If you’ve been around the iron game for any length of time, you’ve probably heard that eating red meat is a must for those looking to gain muscle mass.
For years I shrugged this off as another one of those old wives’ tales that just won’t go away. I always keep an open mind about things, but I still have my gut feelings. My gut told me that this red meat thing was simply B.S. – a case of the blind leading the blind if you will. However, after hearing this from so many people so many times, I finally decided to put aside my bias and do some research.![]()
(Note: I originally wrote this article in the year 2000. It’s an oldie but goodie!)
If there were some sort superior anabolic properties to red meat, what could it be? Could it be the iron content? What about the B-vitamins? Surely it’s not the trace amounts of creatine?
My initial theory was that if there was something to this red meat equals muscle thing, it was probably largely due to the iron content and maybe some of the B-vitamins. After all, bodybuilders (which includes anyone working on their body) tend to eat white meats, which are typically very low in iron. If someone was deficient in iron, then it would be very plausible that correcting that deficiency would restore iron status and improve endurance and maybe even strength.

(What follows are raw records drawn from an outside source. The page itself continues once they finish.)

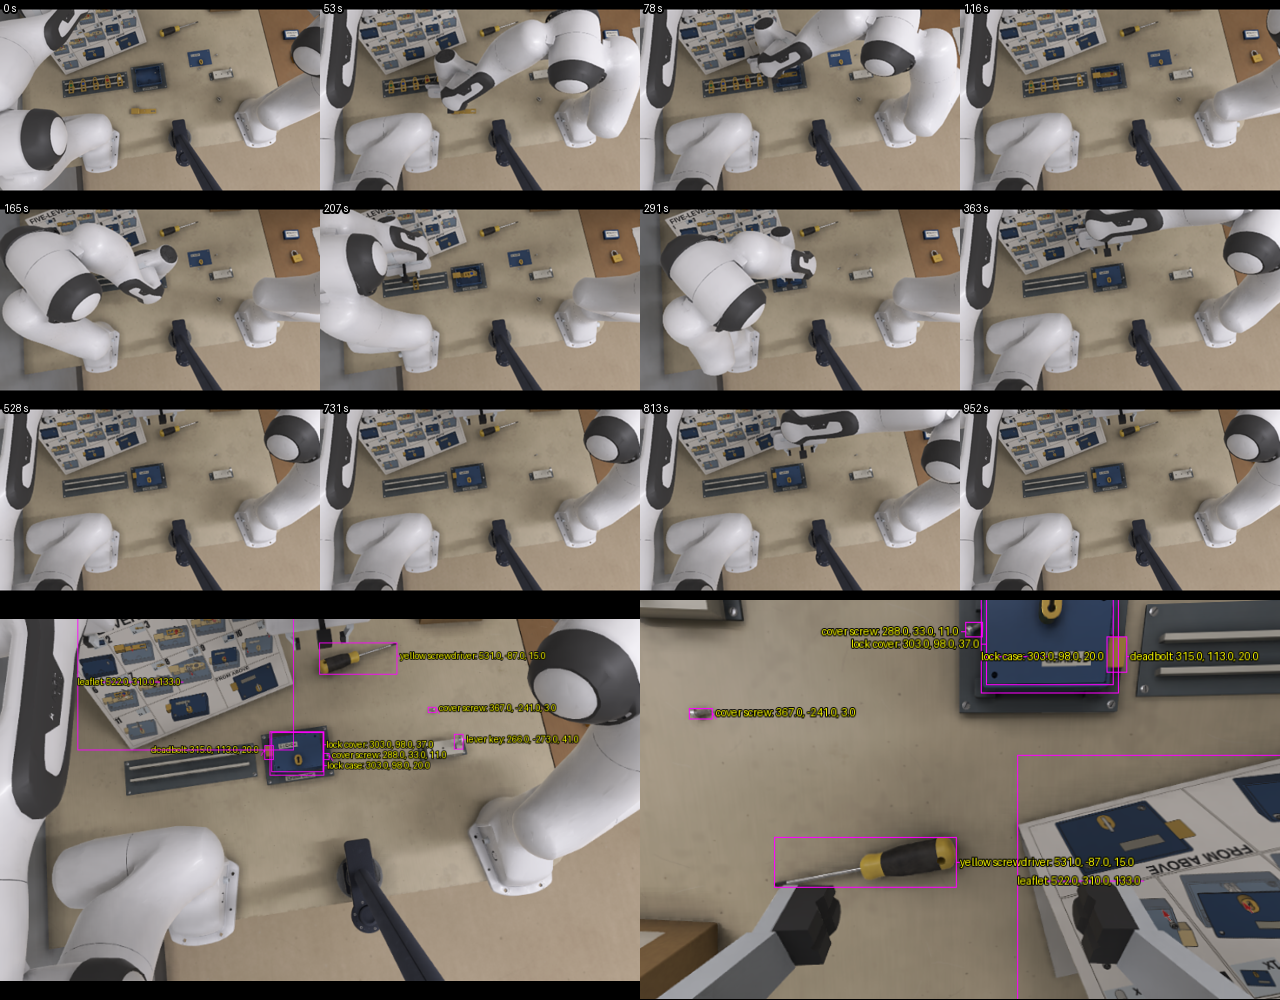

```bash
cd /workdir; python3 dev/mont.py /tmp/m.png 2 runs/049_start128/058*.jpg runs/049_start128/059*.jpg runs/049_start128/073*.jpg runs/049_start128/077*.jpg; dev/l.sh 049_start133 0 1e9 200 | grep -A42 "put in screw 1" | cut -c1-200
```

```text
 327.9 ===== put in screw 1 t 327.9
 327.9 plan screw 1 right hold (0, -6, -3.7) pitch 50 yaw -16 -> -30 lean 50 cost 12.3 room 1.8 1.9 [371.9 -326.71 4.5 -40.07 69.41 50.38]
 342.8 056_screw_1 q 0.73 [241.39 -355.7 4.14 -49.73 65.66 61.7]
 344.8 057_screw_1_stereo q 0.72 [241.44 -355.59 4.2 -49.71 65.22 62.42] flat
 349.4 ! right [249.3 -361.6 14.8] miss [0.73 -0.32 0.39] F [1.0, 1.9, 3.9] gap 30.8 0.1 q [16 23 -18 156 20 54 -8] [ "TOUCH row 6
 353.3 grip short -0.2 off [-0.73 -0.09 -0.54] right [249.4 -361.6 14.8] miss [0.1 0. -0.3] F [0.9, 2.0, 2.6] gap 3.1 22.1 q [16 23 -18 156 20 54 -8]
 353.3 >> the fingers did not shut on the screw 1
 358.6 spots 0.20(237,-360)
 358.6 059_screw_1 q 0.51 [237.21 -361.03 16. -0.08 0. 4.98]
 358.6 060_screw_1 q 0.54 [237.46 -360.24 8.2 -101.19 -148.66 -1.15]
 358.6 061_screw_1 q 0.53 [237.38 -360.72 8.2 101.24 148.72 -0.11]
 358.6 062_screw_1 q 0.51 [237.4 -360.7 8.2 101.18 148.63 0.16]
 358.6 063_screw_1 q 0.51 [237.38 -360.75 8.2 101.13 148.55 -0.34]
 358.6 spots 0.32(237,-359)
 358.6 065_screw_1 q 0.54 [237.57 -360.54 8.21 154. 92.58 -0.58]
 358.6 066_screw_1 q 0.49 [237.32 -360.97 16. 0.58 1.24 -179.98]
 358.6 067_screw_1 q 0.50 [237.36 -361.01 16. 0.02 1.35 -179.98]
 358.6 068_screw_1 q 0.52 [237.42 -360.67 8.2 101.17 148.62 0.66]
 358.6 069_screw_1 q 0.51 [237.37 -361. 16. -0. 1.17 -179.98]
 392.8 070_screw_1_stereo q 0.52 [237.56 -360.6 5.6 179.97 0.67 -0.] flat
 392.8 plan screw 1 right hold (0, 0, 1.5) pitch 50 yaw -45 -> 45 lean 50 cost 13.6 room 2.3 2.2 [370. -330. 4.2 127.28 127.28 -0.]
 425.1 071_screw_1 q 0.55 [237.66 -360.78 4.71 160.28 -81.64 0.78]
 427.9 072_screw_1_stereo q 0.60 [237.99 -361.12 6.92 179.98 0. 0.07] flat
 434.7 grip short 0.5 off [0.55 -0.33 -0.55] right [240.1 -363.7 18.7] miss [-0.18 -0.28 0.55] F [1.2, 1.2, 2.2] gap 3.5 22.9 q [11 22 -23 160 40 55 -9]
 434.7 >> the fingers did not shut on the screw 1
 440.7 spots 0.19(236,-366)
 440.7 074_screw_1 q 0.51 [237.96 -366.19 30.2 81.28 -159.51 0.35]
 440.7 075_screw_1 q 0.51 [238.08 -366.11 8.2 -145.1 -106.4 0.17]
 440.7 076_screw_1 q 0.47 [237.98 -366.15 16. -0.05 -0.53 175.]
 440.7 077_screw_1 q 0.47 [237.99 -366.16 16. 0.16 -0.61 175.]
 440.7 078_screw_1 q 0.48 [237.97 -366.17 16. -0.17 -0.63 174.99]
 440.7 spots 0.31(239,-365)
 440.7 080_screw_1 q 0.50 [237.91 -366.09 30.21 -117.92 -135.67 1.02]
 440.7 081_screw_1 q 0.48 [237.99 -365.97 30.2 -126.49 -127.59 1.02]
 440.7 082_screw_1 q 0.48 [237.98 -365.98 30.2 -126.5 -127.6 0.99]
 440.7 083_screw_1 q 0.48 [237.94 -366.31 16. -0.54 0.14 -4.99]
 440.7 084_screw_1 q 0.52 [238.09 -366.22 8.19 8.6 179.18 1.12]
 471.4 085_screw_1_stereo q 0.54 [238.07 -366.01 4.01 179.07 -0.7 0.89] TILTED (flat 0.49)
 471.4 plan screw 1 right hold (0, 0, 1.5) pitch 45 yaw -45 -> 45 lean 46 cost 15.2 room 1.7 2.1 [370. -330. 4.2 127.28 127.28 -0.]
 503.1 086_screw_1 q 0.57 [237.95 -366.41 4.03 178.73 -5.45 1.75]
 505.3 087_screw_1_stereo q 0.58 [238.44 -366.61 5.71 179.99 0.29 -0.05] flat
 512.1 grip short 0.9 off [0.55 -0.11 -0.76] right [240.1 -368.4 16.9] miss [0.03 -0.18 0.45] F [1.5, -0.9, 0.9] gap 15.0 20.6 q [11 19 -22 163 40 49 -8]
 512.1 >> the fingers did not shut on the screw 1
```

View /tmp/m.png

This is much like the popular ZMA supplements that many rave about. A large number of people are deficient in magnesium and zinc. Correcting those deficiencies can do wonders for various physiological problems, especially testosterone production. Therefore, someone who already has optimal magnesium and zinc status would not likely benefit from ZMA. On the other hand, someone who does have a deficiency that was corrected with the use of a quality zinc and magnesium supplements would swear by its effectiveness. But I digress, back to red meat.
As you know, red meat typically contains a lot of saturated fat. For that reason most of us tend to shy away from making it a staple in our diet. Red meat (and egg yolks for that matter) also contains high amounts of an essential fatty acid called arachidonic acid (AA).

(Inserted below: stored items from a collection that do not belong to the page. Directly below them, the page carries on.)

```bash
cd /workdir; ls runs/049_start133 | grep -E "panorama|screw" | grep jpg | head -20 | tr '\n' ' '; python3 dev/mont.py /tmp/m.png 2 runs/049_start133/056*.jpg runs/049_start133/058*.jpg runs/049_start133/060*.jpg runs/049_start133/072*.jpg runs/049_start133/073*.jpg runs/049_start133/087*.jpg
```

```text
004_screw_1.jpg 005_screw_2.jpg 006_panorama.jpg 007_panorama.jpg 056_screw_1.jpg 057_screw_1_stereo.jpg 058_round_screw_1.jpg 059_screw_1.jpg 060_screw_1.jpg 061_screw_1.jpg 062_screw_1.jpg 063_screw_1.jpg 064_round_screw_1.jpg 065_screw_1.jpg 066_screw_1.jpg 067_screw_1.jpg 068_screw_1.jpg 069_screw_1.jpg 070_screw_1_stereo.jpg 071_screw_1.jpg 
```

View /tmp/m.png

For this reason, Dr. Barry Sears, author of the famous zone Diet, says to stay away from these foods. AA is a precursor to something called prostaglandins (PGs). The two PGs we’re going to talk about briefly are PGE2 and PGF2a. The first one is generally thought to be bad while the second is thought to be good. I wouldn’t be so hasty with that opinion just yet. Our understanding of prostaglandins is really still in the early stages.
Back to AA and Dr. Sears who stated that the PGs formed as a result of AA are inflammatory in nature and should thus be avoided. That sounds good, but . . . There’s always a but, isn’t there? Anytime you have tissue injury, inflammation is involved in healing the wound.
The fact is, if you work out, you have tissue injury – microtrauma to the muscle tissue. As your delayed onset muscle soreness will tell you, inflammation is involved in the healing of this microtrauma.
To prove this point, we only have to turn to various studies which show that when people take nonsteroidal anti-inflammatories (NSAIDs) according to label instructions after training, their protein synthesis (muscle growth) was just about nil, yes, nil, nada, zilch. That ain’t good!
So, it looks like we may have support for the anecdotal evidence that red meat helps one to gain muscle size. However, before you begin stuffing your pie hole with red meat and egg yolks, keep in mind that the Omega 3 fatty acids (found in fish oil and flax oil) have been shown to have anti-inflammatory and anti-catabolic effects, most likely by inhibiting prostaglandin synthesis, especially PGE2.
Now what?! It looks like you’re damned if you do, damned if you don’t. Well, that’s somewhat true.
You have a choice to make. If your primary concern is muscular gain, then eating lots of red meat and egg yolks will very likely help you in your quest for new muscle tissue. If you suffer from one of the many inflammatory conditions that plague many people who exercise (tendonitis, bursitis, arthritis, etc.), then you’d probably want to shy away from AA and eat a diet high in Omega 3′s which will help to combat inflammation, but in a more natural way that taking NSAIDs like ibuprofen or acetaminophen.
Things like this are what make the subject of nutrition so complex. People often ask me, “What should I eat?” Another one I often get is “write me up a diet.” I’d be doing someone a disservice if I just ‘wrote them up a diet’ without acquiring a very detailed history, first. I know that, on the surface, it seems that there are simply good and bad ways to eat. That’s not necessarily the case.
Take the information I’ve given you on arachidonic acid and omega three fatty acids and decide how to apply it to your nutrition plan.
Now when someone sees you eating red meat and says, “I thought red meat was bad for you,” you’ll feel my frustration with those who don’t understand the complexity of nutrition and simply want a yes or no answer. As is always the case, the answer is it depends.